Frank Motors:
Number of new and used vehicles sold in 2016
Perspective, flexibility and communication.
Together, those three elements have proven crucial to the continued success of the family owned and operated Frank Motors Group in National City.
The family’s foray into car dealerships began in 1965 when brothers Frank and Felice Fornaca opened Frank Lincoln Mercury in National City’s then-relatively new Mile of Cars. Over the years, the family expanded with Frank Toyota, Frank Hyundai and Frank Subaru.
Though Frank Lincoln Mercury was sold back to the manufacturer in the late 1990s, Frank Toyota, Frank Hyundai and Frank Subaru continue to thrive under the family’s operation today.
Frank’s son, Ron Fornaca, serves as president of Frank Hyundai and Frank Subaru, while Gary Fenelli, who married into the family in 1973, is president of Frank Toyota. Both men have been heavily involved in the family business for decades.
“I think what I’ve learned over the years is that … when you are at work, you are the boss, and when you are at home, you are something else … the father, the uncle,” Fenelli said. “You can’t be working business at the dinner table.”
However, Fenelli’s father-in-law didn’t always follow that train of thought.
Starting at the Bottom
“I’ll never forget it,” said Ron Fornaca. “When I was 12, one summer day, my dad said, ‘you’re not going to just run around in the neighborhood. You’re going to wash cars’ and I did.”
The younger Fornaca continued to have summer jobs in the family business throughout high school, and later became a salesman before working his way into management.
Other family members involved in the business today include Fenelli’s and Fornaca’s children. Fenelli has a son and two daughters who work for Frank Motors Group, while Fornaca has a son and a daughter for a grand total of seven family members. The latest generation of Fornacas is involved in everything from sales management to digital marketing.
The Fornaca family’s work ethic and business savvy can be traced back to patriarch Mario Fornaca. The Italian immigrant opened a bakery business in Logan Heights in 1912. The business, which endured several name changes, grew to be a 24-hour, multimillion-dollar operation.
By the mid-1990s, it was known as the Fornaca Family Bakery. It was then that the bakery was sold to Pacific Pride Baking Co., which would later be acquired by Texas-based Bimbo Bakeries USA.
Chain of Command
One advantage of being a family owned and operated business is that the chain of command is easily accessed, Fenelli said.
“We can make decisions relatively quickly,” Fenelli said. “We still have a chain of command to go through but we have the flexibility to meet with each other and communicate with one another easily.

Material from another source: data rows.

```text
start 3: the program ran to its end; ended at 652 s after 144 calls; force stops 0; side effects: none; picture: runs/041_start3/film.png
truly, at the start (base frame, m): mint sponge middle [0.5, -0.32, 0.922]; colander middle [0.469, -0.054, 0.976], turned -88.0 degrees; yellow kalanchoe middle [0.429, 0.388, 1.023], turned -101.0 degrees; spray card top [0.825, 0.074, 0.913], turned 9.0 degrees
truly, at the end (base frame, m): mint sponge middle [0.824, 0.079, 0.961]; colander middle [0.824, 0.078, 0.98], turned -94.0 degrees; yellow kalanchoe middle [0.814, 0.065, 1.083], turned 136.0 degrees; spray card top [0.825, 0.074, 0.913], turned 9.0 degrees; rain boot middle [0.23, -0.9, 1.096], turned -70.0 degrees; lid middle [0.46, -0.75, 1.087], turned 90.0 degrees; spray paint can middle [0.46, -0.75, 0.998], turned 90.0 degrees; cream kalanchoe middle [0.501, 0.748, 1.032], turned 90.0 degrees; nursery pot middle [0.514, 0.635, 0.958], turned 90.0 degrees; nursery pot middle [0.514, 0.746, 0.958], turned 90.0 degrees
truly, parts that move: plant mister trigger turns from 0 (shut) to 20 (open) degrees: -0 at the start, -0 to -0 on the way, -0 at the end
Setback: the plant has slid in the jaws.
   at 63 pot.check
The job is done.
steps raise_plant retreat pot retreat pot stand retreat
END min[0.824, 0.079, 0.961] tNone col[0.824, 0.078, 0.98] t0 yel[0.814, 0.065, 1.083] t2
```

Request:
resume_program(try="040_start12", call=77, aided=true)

It’s not a lengthy process.”
And when there is a disagreement, the fix is clear, added Fornaca.
“You get in a room and you hash it out,” he said.
Being a family business does have its downsides, though.
“When you’re a family operation and you have to make choices, like making the decision to lay people off, boy, that’s a hard thing to do because they aren’t just numbers to us,” said Fornaca, referring to the latest recession.
“I think one benefit with the family owned business is Ron and I are on the ground floor with our employees,” Fenelli said. “Our employees are not just a number.”
A Family and a Dealership Family
Fenelli said he knows every one of the 175 employees and their families at Frank Toyota.
The family fosters employee morale by having monthly group birthday celebrations. Also, promotion within the company is huge, according to Fenelli.
Additionally, there are company-sponsored scholarship programs for employees’ children wishing to go to college.
Whatever the family is doing seems to be working. About 15 percent of the company’s total 350 or so employees have been with the Fornaca family for more than 20 years.
On May 22, Frank Subaru opened a brand new superstore on its existing location. The new superstore measures 22,000 square feet and was designed to be energy efficient and customer friendly, with comfortable waiting lounges and more than 40 service bays for those bringing in cars for maintenance. There is also an attached dog park.
“We built this to grow,” Fornaca said.